GNH Lumber February 2024

Funds trickle down for Ancram culvert repairs


ANCRAM—Unless you are an organism that lives in and/or travels by water you may not care much about culverts.

Those drains or channels that allow water to flow under a road, railroad or sidewalk are the main routes some water-inhabitants take to get around.

Now Ancram’s water- and land-dwelling residents, for that matter, can rest easier. The town has received a $220,000 grant to fix up culverts on the Roeliff Jansen Kill within the Punch Brook and Shekomeko subwatersheds.

Some small culverts do not allow the passage of floodwaters resulting from current and future predicted rainfall events. They will be replaced with bigger ones that will keep water moving and in the places it is supposed to be—a good thing for both landlubbers and denizens of the damp.

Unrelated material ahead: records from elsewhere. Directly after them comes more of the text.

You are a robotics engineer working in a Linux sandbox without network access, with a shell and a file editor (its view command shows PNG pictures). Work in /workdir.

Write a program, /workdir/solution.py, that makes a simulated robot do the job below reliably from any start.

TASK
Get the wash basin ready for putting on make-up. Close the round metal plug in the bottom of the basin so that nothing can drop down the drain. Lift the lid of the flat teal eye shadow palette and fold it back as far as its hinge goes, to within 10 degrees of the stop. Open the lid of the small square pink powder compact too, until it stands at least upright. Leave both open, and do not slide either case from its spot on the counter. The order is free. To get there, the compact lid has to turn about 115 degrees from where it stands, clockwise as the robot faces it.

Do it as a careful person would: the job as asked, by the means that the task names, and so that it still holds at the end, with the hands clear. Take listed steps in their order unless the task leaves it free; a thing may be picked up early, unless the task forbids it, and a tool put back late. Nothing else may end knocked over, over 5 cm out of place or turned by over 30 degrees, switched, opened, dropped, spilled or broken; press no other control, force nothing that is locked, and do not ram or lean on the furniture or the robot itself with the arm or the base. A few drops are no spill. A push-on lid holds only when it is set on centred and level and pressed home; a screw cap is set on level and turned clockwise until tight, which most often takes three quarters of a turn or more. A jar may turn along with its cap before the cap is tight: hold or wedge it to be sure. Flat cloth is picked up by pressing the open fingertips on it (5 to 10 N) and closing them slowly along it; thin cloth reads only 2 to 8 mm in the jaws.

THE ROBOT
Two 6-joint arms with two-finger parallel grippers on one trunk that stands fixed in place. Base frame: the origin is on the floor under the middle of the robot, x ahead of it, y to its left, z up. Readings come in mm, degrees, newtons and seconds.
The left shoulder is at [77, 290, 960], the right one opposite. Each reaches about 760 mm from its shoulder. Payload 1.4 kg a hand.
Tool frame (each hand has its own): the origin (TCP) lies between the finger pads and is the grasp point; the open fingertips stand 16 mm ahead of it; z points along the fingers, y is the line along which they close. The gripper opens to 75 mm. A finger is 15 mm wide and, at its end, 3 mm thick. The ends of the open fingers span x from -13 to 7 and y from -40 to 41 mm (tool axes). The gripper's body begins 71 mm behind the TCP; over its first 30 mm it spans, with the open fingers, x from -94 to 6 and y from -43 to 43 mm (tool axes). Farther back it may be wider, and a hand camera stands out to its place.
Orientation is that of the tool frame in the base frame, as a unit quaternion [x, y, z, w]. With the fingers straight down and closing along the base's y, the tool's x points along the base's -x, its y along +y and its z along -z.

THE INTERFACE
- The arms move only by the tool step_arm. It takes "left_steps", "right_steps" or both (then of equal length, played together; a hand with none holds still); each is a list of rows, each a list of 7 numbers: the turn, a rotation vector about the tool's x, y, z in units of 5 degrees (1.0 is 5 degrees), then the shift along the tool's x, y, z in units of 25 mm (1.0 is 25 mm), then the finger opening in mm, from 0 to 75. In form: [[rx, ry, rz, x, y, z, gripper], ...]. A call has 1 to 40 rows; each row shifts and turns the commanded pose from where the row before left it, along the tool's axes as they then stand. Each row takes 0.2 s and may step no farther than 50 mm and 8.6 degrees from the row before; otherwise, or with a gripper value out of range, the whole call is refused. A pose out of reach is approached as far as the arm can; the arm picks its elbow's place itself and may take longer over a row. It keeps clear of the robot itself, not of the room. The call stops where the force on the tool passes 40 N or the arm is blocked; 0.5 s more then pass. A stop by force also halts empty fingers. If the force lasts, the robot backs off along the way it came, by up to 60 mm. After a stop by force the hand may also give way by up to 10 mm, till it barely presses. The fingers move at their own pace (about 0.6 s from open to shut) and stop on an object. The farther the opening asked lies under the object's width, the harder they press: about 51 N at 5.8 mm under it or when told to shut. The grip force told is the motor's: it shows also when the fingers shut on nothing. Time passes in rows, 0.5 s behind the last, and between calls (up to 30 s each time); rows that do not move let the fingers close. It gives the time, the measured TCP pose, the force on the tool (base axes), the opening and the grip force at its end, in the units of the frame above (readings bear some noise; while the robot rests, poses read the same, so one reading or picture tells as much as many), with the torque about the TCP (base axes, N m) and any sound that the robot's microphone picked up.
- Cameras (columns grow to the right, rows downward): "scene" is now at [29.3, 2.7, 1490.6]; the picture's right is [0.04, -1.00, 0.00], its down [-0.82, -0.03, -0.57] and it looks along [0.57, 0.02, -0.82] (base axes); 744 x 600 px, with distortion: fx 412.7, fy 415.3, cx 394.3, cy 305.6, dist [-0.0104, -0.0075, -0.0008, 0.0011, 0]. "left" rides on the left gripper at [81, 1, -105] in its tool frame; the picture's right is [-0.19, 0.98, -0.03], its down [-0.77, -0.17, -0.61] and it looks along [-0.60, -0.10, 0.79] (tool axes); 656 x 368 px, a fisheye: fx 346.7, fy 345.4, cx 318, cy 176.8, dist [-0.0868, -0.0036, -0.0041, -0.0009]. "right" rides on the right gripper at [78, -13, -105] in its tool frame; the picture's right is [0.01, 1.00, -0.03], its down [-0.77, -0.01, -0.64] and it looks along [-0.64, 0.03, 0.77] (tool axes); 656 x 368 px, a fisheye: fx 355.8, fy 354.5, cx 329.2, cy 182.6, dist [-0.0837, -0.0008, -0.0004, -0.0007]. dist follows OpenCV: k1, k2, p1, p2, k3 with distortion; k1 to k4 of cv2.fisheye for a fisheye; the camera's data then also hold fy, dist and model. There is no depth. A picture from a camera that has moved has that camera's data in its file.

Ancram was one of three grant recipients, in a program of the state Department of Environmental Conservation (DEC) that awarded a total of $382,500 for “culvert-replacement projects to help restore aquatic habitat in tributary streams of the Hudson River estuary, reduce localized flooding and improve water quality,” DEC Acting Commissioner Marc Gerstman said in a press release. Scenic Hudson Land Trust, Inc. received $97,500 and Ulster County received $65,000.

Colleen Lutz, who serves Ancram in many capacities, including as clerk for the Planning and Zoning boards, wrote the grant application for the town and spoke about it at the September 17 Town Board meeting. Those present gave her a round of applause for her efforts.

“The culverts also are barriers to the movement of American eel and brown trout. Stream crossings will be redesigned and resized to improve stream flow and capacity, and to maintain stream-bottom habitat for aquatic organisms. Perched culverts-outlets elevated above the downstream water surface may also be restored to grade to improve habitat connection for aquatic life. The streams and related wetlands of the Roeliff Jansen Kill are recreational and cultural resources for residents and tourists,” the DEC release said.

The town will replace a minimum of two and a maximum of 17 culverts and has received the draft of a contract from the DEC, Town Supervisor Art Bassin said in a follow-up phone call this week.

The Town will “do its due diligence up front” by consulting with engineers, the town’s rural community planner Nan Stolzenburg and Laura Sager at the Columbia County Soil and Water Conservation District to make sure the culverts are properly designed and constructed for “maximum aquatic passibility,” said Mr. Bassin. He added that once DEC gives the okay and depending on the specifications, the town’s highway crew may be able to do the bulk of the work.

The money will be distributed to the town in the same manner as the state Consolidated Highway Improvement Program, called “CHIPs money,” the supervisor said. “After we spend it, they pay us back,” he said. The town has two years to complete the work, starting October 1.

In other business the Town Board:

*Heard that despite allowing everyone to swim in the town pool for free this summer, the pool brought in more revenue than last year. A pool fund was set up to receive donations. The town Highway Department will pave an area around the pool for a cost of not more than $2,000

*Heard the Highway Department has taken possession of two new 10-wheel Kenmore trucks with dump bodies, plows and wings, for which the town took out a $396,665 loan. The trucks can haul 18 tons apiece and everyone was invited to go to the town garage to see them and even get in them. Taking them for a spin is negotiable. Mr. Bassin said the town needs two more of these trucks in the next two years

*Was introduced to visitor Peter Cipkowski, who is currently the Hillsdale Town Historian, president of the Roeliff Jansen Historical Society and, according to Mr. Bassin, the Town of Hillsdale’s next supervisor. Mr. Cipkowski is both the Democratic and the Republican nominee for the post

*Heard that the Town Hall roof has a leak. Mr. Bassin climbed into the attic to see what he could see and came back with the assessment that “the Town Hall has a nice looking attic.”

The Town Board’s next meeting is October 15 starting at 6:45 p.m. with another public hearing on the 2016 budget.